Yargı bu haldeyken o söze kim güvenir?
Hukuktan ve yargıdan söz açılsa veya bir dava gündemi meşgul etse neredeyse kimse adalete güven duygusunu dile getiremiyor. Sansasyonel davaların tamamı, siyasi tarafları hariç hiçbir şekilde kamu vicdanını tatmin...
Hukuktan ve yargıdan söz açılsa veya bir dava gündemi meşgul etse neredeyse kimse adalete güven duygusunu dile getiremiyor. Sansasyonel davaların tamamı, siyasi tarafları hariç hiçbir şekilde kamu vicdanını tatmin etmiyor. Mesela, suçsuz olduğu apaçık ortada olan Osman Kavala’nın tam 2 bin 442 gündür -yeni buçuk yıl- hapiste olması ve devamında Gezi Parkı olaylarının barışçı şekilde yönetilmesi için çaba gösteren başta Tayfun Kahraman olmak üzere bir grup aydının tam aksine ithamlarla ağır cezaya mahkum edilmeleri… Sadece fikir hürriyetini kullandıkları için sıradan insanların, akademisyenlerin siyasetçilerin ve gazetecilerin kolaylıkla hapse atılmaları gibi…

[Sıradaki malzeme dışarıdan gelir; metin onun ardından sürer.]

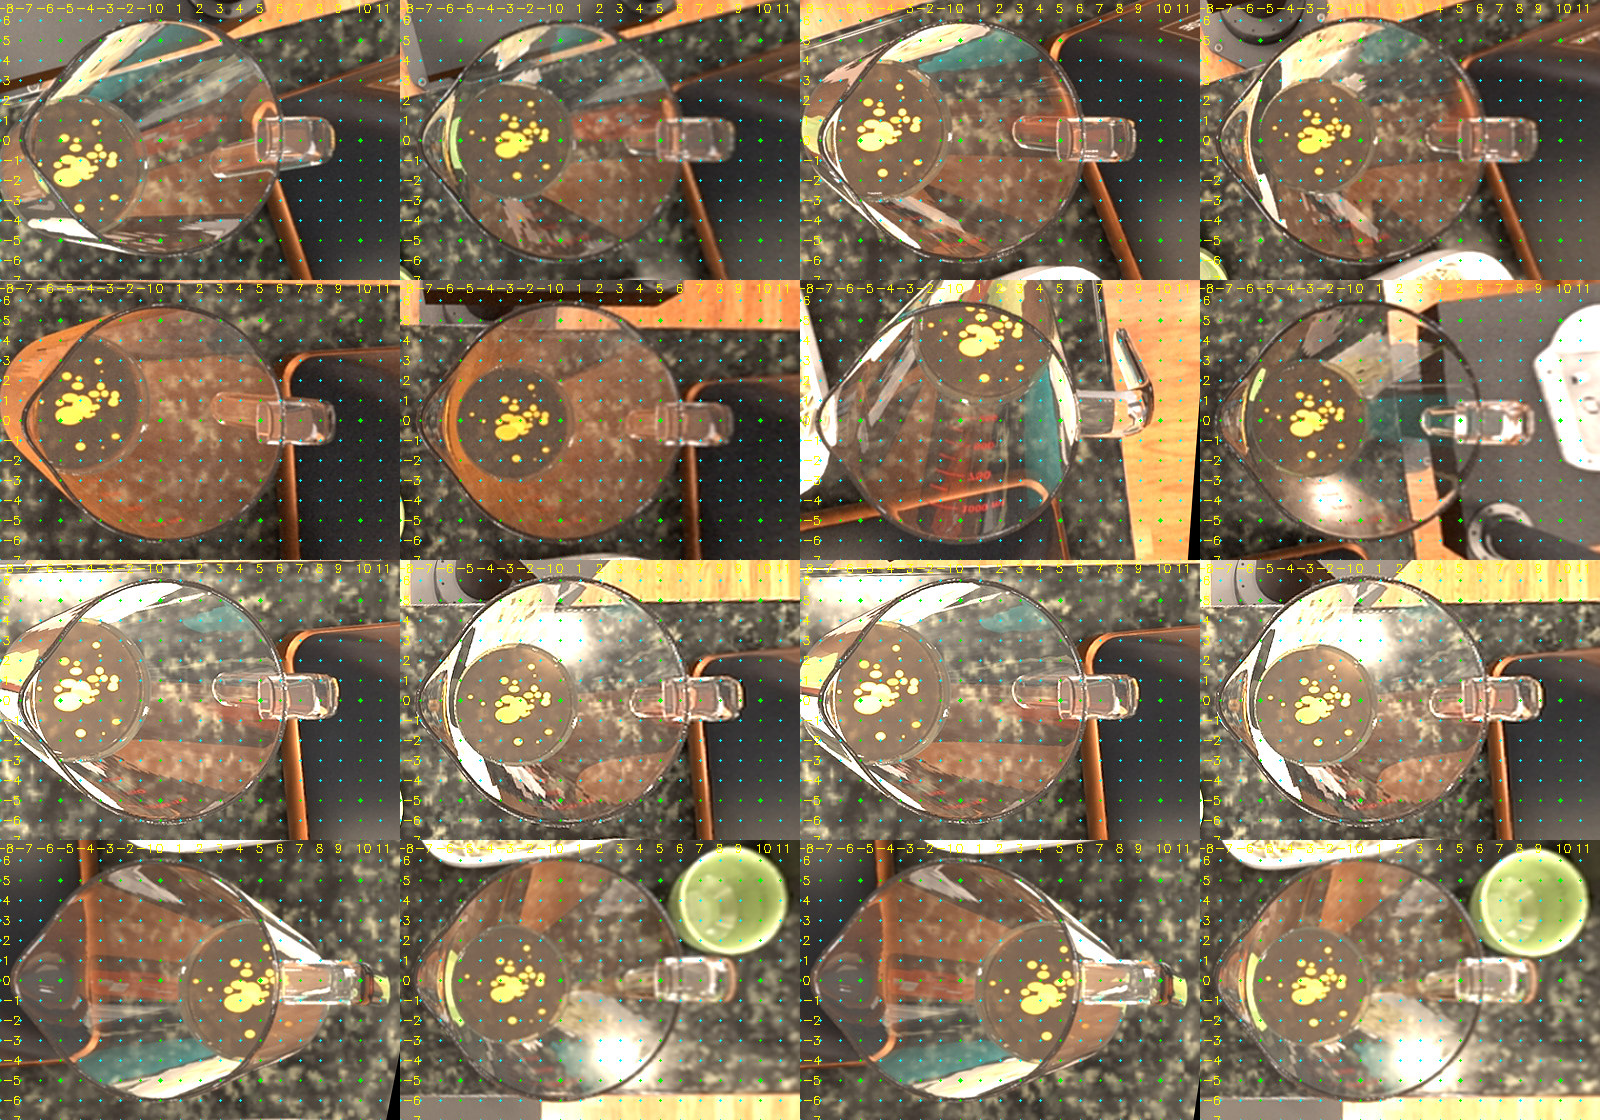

Bunlar bildiklerimiz… Kamuoyuna, medyayla yansımayan kimbilir kaç dava, kaç haksızlık yargı çarkları arasında öğütülüp gidiyor ve gücü yargının yozlaşmasına direnmeye yetmeyen kimbillir kaç kişi, sessizce kaderine boyun eğiyor? Onlar boyun eğiyor çünkü ülkenin gözü önünde işlenen hukuk cinayetlerinden cesaret alanların siyaset, para ve tahdit gücüyle yargı...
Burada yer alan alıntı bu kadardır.